Porque esta crisis desnuda nuestras carencias, entre ellas el respeto por el Perú, y además muestra que la corrupción ha tomado por asalto las instituciones y los partidos políticos. Un corruptor profesional como Marcelo Odebrecht ha hecho tambalear nuestra presidencia mostrando la irresponsabilidad de todos los que asociaron al Perú a una horda de delincuentes. Y eso duele como duele el exilio y muerte de José de la Mar en Costa Rica, la ocupación del Perú, los fusilamientos en Chan Chan o el ataque vesánico de Sendero Luminoso contra nuestra república.

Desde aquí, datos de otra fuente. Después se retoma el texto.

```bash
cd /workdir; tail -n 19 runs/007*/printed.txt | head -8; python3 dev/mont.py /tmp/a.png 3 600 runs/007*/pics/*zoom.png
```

Cuando discutíamos con un grupo de colegas historiadores en torno a la conmemoración bicentenaria pensaba en los millones de peruanos que a lo largo de 200 años construyeron está república incompleta que, sin embargo, nació con alegría e ilusión. Recordé a todos los que dieron la vida por el Perú y probablemente sintieron, en su hora final, la inmensa pena e impotencia que ahora nos embarga. Pero también vinieron a mi memoria nuestros pintores, poetas, científicos, cocineros y escritores que en medio de la incertidumbre –que aún nos define– apostaron por la creatividad y la vida, que en el Perú siempre termina por imponerse.

Porque si uno compara los dos himnos que se escriben con motivo de la independencia, existe el “Somos libres” todavía pendiente si se toma en consideración la penetración brasileña en nuestra economía e instituciones y el papel de Marcelo Odebrecht en la presente crisis. Las estrofas llenas de vitalidad del himno olvidado “La chicha”, en cambio, hablan de esa imbatible alegría de vivir que nos ha permitido sobrellevar tragedias indescriptibles. “Cubran nuestras mesas el chupe y el quesillo y el ají amarillo” alude al deleite por lo cotidiano que ayuda a mitigar el dolor inscrito en la condición humana.

En este momento tan transcendental pienso en nuestros primeros republicanos y su universo conceptual que debe servirnos de guía. Pero también recuerdo esta estrofa notable del himno olvidado: “Al cáliz amargo de tantos disgustos sucedan los gustos, suceda el placer. De nuestro letargo a una despertemos y también logremos libres por fin ser”. Que nuestra natural apuesta por la vida nos mantenga fuertes para seguir luchando por la promesa republicana que todos merecemos.